Partons de ces questionnements, nous portons un intérêt particulier aux stratégies notabilaires des élites qui visent à faire connaitre leurs positions et leur influence par différentes formes : alliances matrimoniales, appui sur le monde associatif, usage du patrimoine, etc.

Notable signifie « le lien complexe entre une origine sociale, une activité professionnelle, un rapport au territoire, un discours souvent consensuel au nom de l’intérêt local, des relations de pouvoir vis-à-vis des différents niveaux d’administration, ruraux et urbains, municipaux et départementaux » (Fontaine Le Bart, 1994, p. 13). La notabilité chez les élites, patronales notamment, est un fait caractéristique marquant de l’autorité morale dont elles jouissent.

Dans notre étude nous considérons le notable comme un acteur principal dans les actions et les interventions des élites. Au niveau local, il s’impose comme une référence par le capital (symbolique souvent) qu’il constitue. Aussi, le notable « est porté à s’ériger en homme de pouvoir et d’influence de par sa notoriété, laquelle repose sur une combinaison de ressources hétérogènes valorisées en un lieu et à une époque donnés[2] ».
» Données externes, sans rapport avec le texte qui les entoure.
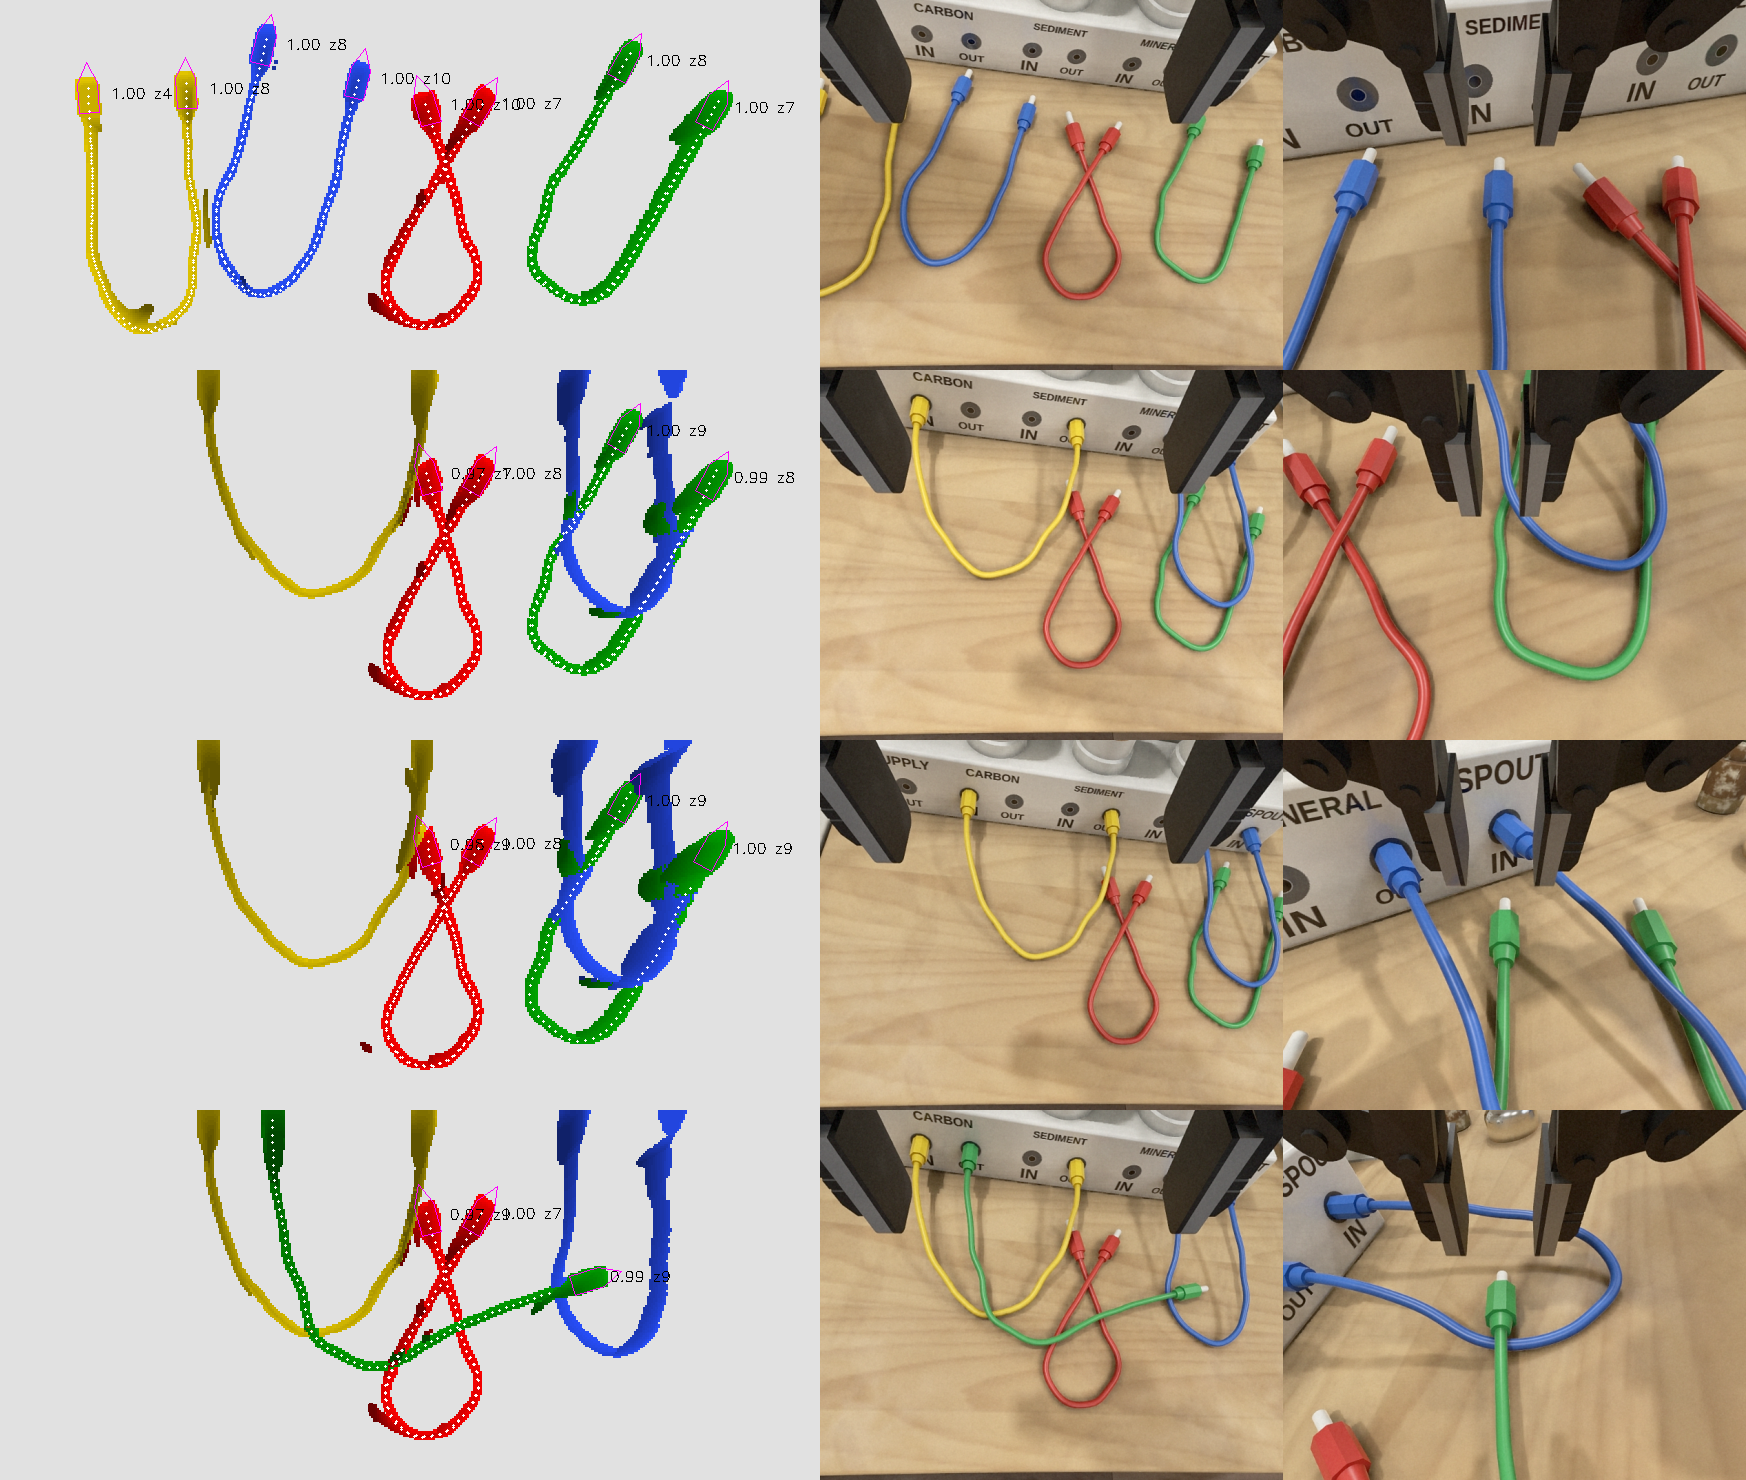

Cela nous conduit à interroger la question de l’hérédité au sein des élites. Les compétitions politiques constituent un terrain privilégié pour interroger l’idée de la diversité des élites et leur implication dans le pouvoir. Les élections locales (de 2107) par exemple seraient un terrain propice pour tester certaines hypothèses. À partir de cette approche, nous nous interrogeons sur les liens complexes qu’entretiennent les lites entre elles (dans les domaines du social, politique, économique et culturel), et partant avec le pouvoir (dans des représentations politiques).

Ainsi, le pouvoir qui s’appuie […] à la fois sur un appareil administratif formel et sur des exceptions informelles, fréquentes et quasi légitimes[3] » sera aussi étudié dans ses interactions avec ce que les élites patronales.

Les élites et leurs rapports aux territoires nous renseignent davantage sur l’attachement des élites à leurs structures sociales et culturelles.

[1] Erving Goffman, Comment se conduire dans les lieux publics. Notes sur l’organisation sociale des rassemblements, traduit par D. Cefaï, Economica, 2013, p. 10.

[2] Olivier Feneyrol, « Pouvoir local, pouvoir sur le local en Tunisie. Les agents du parti entre État et territoires », in Abdelhamid Hénia (dir.) être notable au Maghreb Dynamique des configurations notabiliaires, IRMC, 2006.

[3] BECQUART-LECLERCQ Jeanne, « Légitimité et pouvoir local », Revue française de science politique, 1977, 27e année, n°2.